2009年10月30日

cast-as-lvalue

長らく 3.x だった MinGW の GCC も、ようやく今年の 6 月に 4.0 がリリースされ、4.x 移行はだいたい終了したのではないかと思われます。今後は 4.x を無視することはできないと思われます。

gcc 3.x から 4.x に移行する際に問題となる変更の 1 つとして、cast-as-lvalue という GCC 拡張の削除があります。
cast-as-lvalue とは、キャストの結果を左辺値として使える、という機能です。


以下のように、3.x では警告で済んでいたコードが、4.0 からは通らなくなっています。
$ cat cast_as_lvalue.c
int main()
{
    float f;
    (int)f = 0;
    return 0;
}

$ gcc -v
。。。
gcc version 3.4.5 (mingw-vista special r3)

$ gcc cast_as_lvalue.c
cast_as_lvalue.c: In function `main':
cast_as_lvalue.c:5: warning: use of cast expressions as lvalues is deprecated

$ mingw32-gcc-4.4.0.exe cast_as_lvalue.c
cast_as_lvalue.c: In function 'main':
cast_as_lvalue.c:5: error: lvalue required as left operand of assignment
多少冗長ですが、以下のように、キャスト結果それ自体を左辺値にしないように書けば大丈夫です。
$ cat cast_as_lvalue1.c
int main()
{
    float f;
    *((float*)&f) = 0;
    return 0;
}

$ mingw32-4.4.0-gcc.exe -ansi -pedantic cast_as_lvalue1.c
$
cast-as-lvalue は、簡単な代入文の場合は便利ですが、ちょっと複雑になると、容易にメモリアクセスのセマンティクスが曖昧になってしまいます。

例えば、以下のようなプログラムの場合、後置の ++ は、一体どの型で p をインクリメントするのでしょうか ?
$ cat cast_as_lvalue2.c
#include <stdio.h>
int main()
{
    int a[10];
    char *p;

    p = a;
    *((int *)p)++ = 0x123;
    *((int *)p)++ = 0x456;

    printf("0x%x\n", a[1]);

    return 0;
}
p は int * にキャストされた後、右辺値として dereference され、その結果の int 型の変数を左辺値として 123 が代入されます。ここまでは何も問題無いです。
しかし、その後、p は int * のまま 4 (sizeof int) インクリメントされるのでしょうか ? それとも、元の char * として 1 インクリメントされるのでしょうか ?

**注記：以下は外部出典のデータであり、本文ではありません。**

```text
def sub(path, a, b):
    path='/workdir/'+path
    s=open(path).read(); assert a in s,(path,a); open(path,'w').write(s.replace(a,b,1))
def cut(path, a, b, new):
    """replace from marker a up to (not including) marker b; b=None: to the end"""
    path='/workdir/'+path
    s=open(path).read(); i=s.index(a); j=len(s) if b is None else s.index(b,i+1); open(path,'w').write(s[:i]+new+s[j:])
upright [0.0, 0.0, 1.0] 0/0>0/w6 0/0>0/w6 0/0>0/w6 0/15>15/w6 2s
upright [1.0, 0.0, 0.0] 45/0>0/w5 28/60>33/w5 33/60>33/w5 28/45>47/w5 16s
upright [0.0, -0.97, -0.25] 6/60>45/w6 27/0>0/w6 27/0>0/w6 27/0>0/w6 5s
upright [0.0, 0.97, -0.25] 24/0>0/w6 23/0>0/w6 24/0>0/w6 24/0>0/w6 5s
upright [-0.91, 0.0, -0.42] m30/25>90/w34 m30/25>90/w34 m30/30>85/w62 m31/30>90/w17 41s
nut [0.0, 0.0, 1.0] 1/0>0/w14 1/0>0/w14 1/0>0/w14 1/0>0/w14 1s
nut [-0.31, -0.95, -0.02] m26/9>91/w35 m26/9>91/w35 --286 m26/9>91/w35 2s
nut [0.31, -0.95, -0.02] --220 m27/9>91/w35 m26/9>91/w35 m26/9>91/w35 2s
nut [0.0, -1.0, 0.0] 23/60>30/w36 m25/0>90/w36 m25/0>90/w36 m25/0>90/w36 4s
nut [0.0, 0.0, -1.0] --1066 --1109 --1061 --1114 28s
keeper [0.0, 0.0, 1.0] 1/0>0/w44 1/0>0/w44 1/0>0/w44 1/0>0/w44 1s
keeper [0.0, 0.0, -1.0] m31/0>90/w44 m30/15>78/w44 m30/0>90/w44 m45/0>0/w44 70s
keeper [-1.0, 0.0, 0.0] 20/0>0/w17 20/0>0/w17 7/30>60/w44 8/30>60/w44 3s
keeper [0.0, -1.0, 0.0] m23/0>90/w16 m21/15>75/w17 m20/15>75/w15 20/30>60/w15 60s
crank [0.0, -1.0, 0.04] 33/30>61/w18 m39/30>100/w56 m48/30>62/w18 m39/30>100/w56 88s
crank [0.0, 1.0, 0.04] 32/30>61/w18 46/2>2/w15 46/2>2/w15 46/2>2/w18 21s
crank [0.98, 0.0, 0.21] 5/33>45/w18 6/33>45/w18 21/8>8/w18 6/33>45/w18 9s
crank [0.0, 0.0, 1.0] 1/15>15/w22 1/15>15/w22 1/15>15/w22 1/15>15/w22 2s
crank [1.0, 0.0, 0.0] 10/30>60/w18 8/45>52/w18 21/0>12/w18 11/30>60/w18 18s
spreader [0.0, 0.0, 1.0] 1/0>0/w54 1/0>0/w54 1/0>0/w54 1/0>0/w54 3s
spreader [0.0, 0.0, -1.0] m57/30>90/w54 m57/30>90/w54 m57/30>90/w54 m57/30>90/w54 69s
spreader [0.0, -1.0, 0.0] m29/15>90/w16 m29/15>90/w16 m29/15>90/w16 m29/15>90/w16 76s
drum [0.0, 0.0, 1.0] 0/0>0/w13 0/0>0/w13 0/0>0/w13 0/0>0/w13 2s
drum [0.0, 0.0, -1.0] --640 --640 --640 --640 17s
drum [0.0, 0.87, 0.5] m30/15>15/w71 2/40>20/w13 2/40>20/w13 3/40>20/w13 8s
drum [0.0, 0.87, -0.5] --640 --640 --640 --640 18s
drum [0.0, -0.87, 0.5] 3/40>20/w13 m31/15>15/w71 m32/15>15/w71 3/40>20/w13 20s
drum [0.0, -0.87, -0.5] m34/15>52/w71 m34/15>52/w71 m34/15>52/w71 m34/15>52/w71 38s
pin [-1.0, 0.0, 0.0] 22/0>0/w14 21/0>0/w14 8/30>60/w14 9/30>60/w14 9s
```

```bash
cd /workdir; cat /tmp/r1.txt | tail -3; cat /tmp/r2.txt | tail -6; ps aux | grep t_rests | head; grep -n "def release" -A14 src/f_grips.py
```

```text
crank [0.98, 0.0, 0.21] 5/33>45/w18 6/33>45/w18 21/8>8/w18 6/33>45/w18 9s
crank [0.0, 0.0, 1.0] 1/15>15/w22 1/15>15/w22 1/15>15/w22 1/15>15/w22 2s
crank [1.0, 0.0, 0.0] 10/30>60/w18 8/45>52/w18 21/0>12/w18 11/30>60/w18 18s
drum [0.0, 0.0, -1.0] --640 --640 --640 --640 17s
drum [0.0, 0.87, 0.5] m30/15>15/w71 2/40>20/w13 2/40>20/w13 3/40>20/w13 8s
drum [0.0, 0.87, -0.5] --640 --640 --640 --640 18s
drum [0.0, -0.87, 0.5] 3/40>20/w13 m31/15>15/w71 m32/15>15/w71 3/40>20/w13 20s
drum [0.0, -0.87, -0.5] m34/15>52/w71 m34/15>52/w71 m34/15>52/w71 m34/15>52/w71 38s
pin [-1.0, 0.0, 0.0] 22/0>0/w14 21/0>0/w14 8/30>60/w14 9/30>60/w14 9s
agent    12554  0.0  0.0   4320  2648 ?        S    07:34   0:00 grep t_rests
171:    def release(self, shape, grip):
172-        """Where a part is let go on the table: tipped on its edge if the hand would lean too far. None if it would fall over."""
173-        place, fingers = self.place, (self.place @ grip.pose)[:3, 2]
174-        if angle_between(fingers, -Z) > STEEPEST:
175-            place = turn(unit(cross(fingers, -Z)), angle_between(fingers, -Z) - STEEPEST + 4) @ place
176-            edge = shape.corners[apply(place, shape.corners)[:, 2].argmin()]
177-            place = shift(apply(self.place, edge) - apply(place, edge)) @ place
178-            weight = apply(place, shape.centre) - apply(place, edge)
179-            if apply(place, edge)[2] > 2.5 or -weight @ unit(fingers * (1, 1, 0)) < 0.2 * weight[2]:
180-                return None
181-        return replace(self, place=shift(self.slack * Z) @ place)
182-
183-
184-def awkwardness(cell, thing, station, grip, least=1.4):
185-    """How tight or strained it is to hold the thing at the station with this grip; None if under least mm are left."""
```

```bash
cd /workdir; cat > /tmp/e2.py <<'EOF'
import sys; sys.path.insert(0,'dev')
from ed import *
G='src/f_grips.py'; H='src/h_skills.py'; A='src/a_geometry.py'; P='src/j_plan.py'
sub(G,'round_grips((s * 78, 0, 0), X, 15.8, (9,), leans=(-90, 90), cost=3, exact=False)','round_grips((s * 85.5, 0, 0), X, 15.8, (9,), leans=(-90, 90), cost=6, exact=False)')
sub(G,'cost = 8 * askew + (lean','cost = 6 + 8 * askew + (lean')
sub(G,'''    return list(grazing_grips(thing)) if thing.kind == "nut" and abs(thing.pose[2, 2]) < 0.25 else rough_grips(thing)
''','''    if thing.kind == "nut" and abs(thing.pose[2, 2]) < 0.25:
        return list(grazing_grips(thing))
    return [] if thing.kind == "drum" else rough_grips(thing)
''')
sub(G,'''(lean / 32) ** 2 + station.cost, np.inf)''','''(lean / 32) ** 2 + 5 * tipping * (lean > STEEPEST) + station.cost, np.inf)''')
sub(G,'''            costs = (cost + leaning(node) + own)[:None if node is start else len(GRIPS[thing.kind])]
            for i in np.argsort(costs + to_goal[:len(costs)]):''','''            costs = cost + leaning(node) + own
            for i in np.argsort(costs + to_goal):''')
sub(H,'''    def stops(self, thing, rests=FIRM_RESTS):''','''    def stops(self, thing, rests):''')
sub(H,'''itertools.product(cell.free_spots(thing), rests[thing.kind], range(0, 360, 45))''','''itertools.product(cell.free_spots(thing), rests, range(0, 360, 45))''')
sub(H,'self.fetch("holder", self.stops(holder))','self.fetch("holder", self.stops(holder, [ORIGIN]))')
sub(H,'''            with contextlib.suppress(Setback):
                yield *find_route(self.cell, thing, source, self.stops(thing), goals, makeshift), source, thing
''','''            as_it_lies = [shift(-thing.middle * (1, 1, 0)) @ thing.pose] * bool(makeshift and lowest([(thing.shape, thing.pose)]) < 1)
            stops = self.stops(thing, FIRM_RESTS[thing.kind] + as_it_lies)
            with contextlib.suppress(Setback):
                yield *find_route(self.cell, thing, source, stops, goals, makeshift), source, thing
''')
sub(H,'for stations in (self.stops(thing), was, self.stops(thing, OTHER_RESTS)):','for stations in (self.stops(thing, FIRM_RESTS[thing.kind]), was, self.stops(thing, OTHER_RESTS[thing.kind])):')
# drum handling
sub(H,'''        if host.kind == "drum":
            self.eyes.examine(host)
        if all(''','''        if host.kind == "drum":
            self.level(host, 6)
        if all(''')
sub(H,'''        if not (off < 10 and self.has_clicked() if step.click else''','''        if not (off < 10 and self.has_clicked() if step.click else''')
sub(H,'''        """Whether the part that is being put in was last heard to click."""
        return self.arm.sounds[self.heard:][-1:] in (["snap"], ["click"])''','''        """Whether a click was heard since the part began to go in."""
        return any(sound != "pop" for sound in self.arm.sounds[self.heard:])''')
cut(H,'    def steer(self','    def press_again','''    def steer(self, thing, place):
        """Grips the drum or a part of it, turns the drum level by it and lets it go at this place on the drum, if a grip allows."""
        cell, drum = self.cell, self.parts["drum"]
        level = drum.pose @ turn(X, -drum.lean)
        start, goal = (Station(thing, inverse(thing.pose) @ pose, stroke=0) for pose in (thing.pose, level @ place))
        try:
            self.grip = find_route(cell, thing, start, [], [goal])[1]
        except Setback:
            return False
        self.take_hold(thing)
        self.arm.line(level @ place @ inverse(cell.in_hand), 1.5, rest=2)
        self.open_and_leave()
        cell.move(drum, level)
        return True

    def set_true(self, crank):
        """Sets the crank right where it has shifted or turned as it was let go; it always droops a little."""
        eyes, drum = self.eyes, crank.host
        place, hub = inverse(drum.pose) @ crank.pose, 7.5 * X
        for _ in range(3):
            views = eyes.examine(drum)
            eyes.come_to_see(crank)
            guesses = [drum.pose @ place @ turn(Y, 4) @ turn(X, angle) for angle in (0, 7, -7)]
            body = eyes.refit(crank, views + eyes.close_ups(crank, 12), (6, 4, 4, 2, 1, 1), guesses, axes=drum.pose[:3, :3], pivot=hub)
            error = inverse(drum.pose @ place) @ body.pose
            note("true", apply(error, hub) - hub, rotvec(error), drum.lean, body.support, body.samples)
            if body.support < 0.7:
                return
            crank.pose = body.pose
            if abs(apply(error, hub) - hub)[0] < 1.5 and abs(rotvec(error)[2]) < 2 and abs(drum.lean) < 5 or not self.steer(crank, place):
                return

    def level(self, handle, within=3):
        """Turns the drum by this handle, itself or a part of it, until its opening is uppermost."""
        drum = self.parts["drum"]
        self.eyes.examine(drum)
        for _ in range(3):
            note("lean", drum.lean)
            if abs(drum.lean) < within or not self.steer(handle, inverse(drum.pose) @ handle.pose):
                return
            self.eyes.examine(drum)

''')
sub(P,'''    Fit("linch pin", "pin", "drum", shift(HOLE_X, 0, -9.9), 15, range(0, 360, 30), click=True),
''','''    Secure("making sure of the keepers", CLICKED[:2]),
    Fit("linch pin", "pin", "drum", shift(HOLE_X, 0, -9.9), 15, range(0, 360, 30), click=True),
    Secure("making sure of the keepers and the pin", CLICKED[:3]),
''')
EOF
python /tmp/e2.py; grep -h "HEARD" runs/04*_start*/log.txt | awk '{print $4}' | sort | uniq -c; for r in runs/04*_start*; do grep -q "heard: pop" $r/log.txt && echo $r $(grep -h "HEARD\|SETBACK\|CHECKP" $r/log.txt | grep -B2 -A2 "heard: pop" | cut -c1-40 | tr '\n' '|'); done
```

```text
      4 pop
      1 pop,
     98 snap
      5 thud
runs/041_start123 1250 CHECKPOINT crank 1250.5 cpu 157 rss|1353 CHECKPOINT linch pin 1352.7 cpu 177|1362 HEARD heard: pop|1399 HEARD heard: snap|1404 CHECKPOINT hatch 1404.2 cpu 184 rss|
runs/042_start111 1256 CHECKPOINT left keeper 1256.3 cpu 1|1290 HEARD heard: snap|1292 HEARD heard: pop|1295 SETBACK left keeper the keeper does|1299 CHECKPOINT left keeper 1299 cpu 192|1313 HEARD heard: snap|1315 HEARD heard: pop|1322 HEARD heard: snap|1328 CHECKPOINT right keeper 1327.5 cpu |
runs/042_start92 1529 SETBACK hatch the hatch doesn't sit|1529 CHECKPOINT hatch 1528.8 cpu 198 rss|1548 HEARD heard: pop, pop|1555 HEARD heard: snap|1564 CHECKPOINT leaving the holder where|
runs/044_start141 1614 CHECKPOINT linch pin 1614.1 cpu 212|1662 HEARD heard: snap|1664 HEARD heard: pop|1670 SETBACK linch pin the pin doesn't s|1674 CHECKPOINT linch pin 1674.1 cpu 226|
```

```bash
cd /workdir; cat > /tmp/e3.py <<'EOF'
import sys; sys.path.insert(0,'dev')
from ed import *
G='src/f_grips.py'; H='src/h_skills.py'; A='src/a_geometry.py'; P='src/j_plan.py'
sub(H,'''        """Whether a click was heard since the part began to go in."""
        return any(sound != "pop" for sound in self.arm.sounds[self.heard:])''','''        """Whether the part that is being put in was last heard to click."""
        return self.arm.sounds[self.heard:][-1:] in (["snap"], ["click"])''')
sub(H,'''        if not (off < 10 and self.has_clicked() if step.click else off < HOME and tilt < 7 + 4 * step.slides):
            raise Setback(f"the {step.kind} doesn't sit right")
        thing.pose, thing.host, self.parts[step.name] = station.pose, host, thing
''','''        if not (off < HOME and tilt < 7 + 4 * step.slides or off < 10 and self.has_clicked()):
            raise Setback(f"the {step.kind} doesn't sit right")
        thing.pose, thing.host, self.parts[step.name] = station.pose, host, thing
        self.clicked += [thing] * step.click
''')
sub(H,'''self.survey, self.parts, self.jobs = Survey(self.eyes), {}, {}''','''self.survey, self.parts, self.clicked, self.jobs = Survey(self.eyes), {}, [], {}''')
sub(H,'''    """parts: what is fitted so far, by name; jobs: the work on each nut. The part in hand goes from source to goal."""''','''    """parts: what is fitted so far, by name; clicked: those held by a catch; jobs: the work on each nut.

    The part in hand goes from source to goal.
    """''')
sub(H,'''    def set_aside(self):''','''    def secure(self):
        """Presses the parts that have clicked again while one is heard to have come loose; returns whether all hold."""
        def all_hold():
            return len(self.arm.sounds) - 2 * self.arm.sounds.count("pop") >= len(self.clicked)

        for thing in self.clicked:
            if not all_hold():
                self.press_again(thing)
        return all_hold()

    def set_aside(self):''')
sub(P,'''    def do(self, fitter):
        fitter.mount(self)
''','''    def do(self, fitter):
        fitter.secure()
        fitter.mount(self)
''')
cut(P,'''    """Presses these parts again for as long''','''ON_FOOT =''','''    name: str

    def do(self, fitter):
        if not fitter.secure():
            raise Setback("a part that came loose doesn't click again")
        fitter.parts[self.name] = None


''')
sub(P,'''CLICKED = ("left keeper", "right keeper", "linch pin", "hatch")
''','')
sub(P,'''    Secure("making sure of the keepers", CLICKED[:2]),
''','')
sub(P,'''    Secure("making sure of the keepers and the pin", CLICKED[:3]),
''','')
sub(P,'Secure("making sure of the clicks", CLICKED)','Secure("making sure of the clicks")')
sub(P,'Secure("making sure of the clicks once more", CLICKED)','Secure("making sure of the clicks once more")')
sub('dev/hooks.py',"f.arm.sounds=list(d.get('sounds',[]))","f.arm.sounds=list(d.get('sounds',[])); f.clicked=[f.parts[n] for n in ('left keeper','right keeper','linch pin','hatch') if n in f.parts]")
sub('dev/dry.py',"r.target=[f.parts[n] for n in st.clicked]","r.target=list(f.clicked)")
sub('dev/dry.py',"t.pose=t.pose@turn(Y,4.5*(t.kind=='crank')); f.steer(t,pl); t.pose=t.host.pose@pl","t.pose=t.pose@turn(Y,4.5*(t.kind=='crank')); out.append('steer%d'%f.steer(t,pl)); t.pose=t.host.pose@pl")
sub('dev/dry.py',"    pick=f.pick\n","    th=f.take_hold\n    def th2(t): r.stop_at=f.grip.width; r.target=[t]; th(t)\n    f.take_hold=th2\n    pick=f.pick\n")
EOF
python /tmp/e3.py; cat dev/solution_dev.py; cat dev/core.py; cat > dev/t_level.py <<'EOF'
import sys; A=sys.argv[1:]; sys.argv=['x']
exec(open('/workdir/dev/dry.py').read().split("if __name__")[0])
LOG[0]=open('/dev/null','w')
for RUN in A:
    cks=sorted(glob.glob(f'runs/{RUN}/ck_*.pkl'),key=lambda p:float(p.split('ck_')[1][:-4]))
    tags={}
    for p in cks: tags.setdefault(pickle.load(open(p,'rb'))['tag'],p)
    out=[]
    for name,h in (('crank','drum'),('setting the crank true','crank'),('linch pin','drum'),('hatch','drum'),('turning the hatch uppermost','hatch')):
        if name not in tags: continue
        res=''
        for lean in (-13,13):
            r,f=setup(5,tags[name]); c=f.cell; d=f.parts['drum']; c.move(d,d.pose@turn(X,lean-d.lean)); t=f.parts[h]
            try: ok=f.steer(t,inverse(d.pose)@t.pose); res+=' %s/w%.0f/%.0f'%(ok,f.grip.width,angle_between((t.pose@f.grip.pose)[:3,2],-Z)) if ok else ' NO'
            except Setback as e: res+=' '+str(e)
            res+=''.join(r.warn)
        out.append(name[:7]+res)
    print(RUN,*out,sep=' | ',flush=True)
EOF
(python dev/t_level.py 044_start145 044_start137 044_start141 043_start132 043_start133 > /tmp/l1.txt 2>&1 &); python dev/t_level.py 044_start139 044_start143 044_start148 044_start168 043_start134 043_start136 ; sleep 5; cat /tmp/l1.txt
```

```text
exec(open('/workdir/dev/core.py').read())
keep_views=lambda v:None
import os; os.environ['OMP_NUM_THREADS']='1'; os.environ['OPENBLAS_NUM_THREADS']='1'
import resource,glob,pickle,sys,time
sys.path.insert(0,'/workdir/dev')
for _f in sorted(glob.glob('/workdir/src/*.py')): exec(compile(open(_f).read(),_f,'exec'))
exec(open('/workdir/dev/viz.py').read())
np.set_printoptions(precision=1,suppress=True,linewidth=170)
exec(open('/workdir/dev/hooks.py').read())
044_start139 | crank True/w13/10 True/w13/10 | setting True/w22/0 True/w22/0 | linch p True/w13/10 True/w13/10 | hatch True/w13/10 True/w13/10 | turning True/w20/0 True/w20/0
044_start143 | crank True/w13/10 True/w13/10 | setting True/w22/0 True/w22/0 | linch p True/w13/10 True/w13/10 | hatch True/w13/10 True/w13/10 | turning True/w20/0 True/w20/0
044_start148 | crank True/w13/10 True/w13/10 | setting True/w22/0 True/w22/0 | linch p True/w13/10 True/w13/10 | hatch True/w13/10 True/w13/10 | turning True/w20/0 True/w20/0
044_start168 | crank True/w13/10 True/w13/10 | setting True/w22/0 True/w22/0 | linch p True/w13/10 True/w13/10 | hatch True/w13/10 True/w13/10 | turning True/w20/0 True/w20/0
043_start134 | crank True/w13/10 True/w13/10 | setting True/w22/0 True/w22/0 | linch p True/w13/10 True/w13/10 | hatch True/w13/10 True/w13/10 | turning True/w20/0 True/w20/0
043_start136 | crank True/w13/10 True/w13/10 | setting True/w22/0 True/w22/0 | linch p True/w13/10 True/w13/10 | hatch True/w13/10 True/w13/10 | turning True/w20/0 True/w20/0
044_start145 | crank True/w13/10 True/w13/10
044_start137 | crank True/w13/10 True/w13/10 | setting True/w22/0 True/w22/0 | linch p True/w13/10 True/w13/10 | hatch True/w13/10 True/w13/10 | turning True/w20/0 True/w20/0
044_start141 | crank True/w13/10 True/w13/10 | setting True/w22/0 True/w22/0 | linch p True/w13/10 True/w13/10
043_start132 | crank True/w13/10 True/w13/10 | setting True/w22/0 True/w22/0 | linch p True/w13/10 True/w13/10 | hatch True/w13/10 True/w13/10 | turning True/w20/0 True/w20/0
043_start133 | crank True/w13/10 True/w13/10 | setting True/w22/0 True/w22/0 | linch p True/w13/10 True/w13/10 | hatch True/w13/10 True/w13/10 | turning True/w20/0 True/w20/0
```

手元の GCC 3.4.5 では 0x456 が出力されるので、int * としてインクリメントされているようです。 VC++ 2008 の cl でも同じでした。(cl では通るようです。gcc-4.4.0 では lvalue required as increment operand というメッセージとともにエラーになります。) しかし、一般にはどちらの解釈も可能だと思われます。

もし cast-as-lvalue のセマンティクスを厳密に定義しようとするならば、非常に複雑な仕様になるだろうと予想されます。GCC の採った、機能自体の完全削除という選択は、一番すっきりした妥当な選択だと思います。